The study is indeed irrelevant, because everything it says is already known. And yes, it does matter that they’re willing to pay for some content but not all – but you need to ask (and answer) this: why? Why do they pay for content X but not Y? Could it be availability? If you live in France and want to watch, say, Spartacus from HBO, there’s only one way: pirate it. Would it be less pirated if you could actually buy it?
The first step to finding this out – and reducing piracy along the way – is to recognize that you need to find the answer to those questions, and the first step towards that is to realize that your biggest pirates are also your biggest spenders. Oh, wait, that means this study is relevant after all.

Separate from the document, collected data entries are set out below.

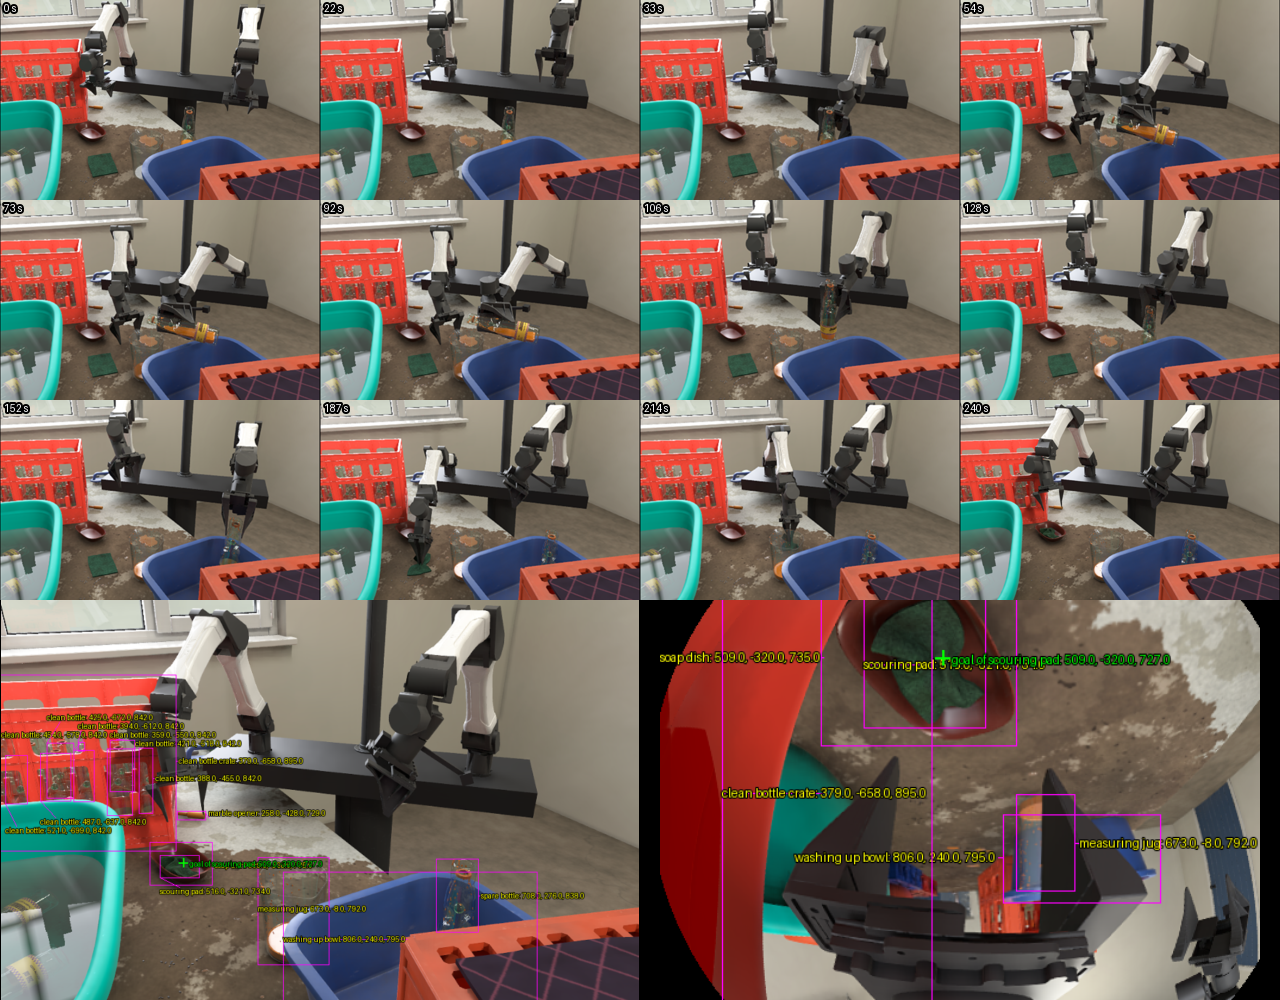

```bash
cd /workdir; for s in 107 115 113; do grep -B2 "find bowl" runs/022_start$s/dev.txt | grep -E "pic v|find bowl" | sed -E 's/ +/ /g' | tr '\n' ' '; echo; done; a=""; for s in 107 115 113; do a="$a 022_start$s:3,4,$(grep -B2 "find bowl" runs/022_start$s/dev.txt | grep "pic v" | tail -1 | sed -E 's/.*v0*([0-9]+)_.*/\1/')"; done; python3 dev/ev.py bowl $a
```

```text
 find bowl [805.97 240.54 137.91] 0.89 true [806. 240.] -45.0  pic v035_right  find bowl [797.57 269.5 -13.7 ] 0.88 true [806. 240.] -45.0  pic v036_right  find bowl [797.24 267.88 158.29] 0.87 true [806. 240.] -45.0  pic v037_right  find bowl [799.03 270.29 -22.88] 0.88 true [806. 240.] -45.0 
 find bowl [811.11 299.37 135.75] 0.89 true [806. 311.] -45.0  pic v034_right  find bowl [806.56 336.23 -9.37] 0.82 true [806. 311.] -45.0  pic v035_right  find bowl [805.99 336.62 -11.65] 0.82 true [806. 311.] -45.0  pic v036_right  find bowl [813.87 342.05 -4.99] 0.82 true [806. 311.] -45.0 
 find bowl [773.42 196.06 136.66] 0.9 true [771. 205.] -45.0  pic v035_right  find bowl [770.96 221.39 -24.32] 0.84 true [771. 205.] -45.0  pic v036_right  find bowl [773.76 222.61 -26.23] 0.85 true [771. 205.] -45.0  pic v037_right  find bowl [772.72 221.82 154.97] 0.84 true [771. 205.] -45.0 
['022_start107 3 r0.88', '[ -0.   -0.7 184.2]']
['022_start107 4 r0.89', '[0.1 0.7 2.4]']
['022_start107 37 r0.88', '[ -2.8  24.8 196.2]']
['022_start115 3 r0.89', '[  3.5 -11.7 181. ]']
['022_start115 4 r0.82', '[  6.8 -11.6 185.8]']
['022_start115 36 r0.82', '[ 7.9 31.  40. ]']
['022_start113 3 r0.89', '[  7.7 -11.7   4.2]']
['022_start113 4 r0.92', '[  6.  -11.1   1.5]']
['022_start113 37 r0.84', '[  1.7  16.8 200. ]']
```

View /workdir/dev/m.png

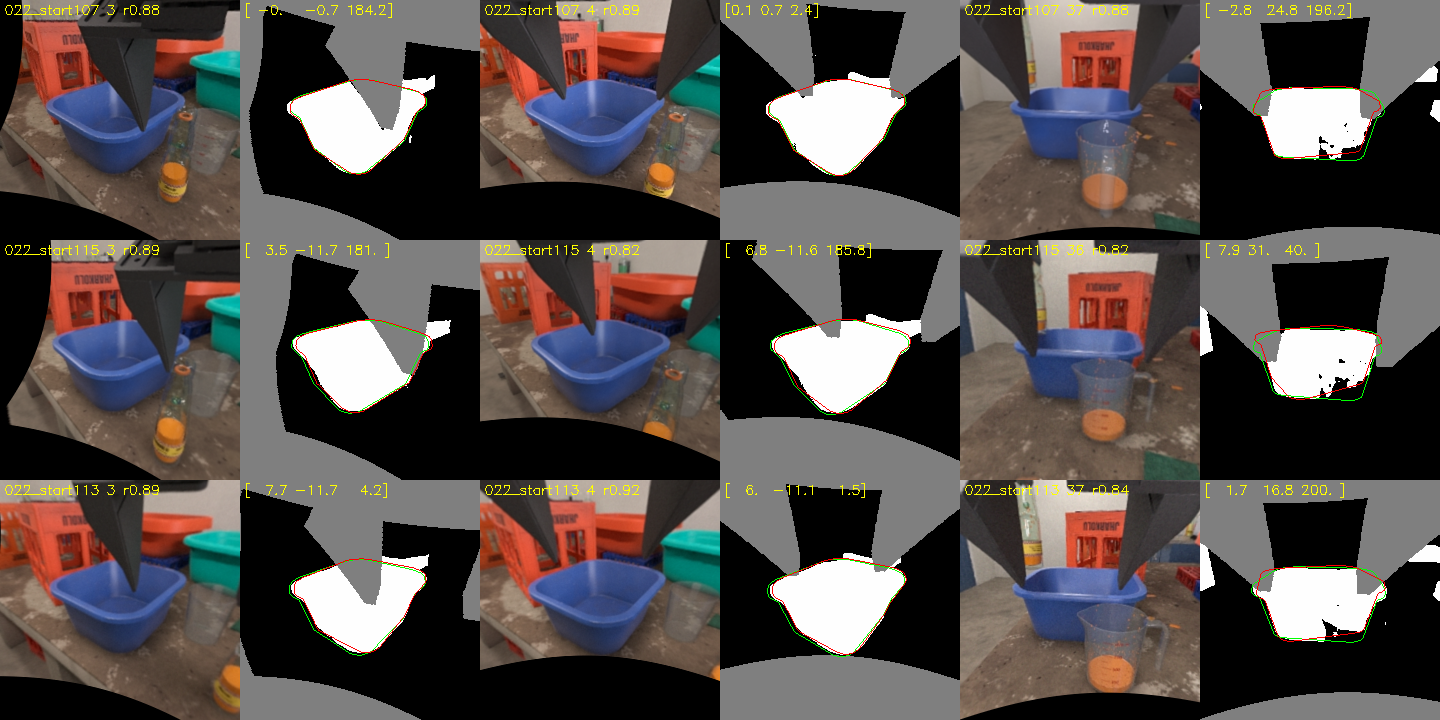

They can’t buy Washington Parish watermelons in France, either. So what? You’re saying people pirate because they have no means to purchase the product? If I want to see Spartacus, I have to subscribe to HBO. That’s the price. If they can’t subscribe to HBO in France, they should have to do without Spartacus.
Oh, and HBO “On Demand” is on the internet. They will one day be able to get HBO legally in France (If they can’t already), perhaps when France does something about piracy.
If they can’t subscribe to HBO in France, they should have to do without Spartacus.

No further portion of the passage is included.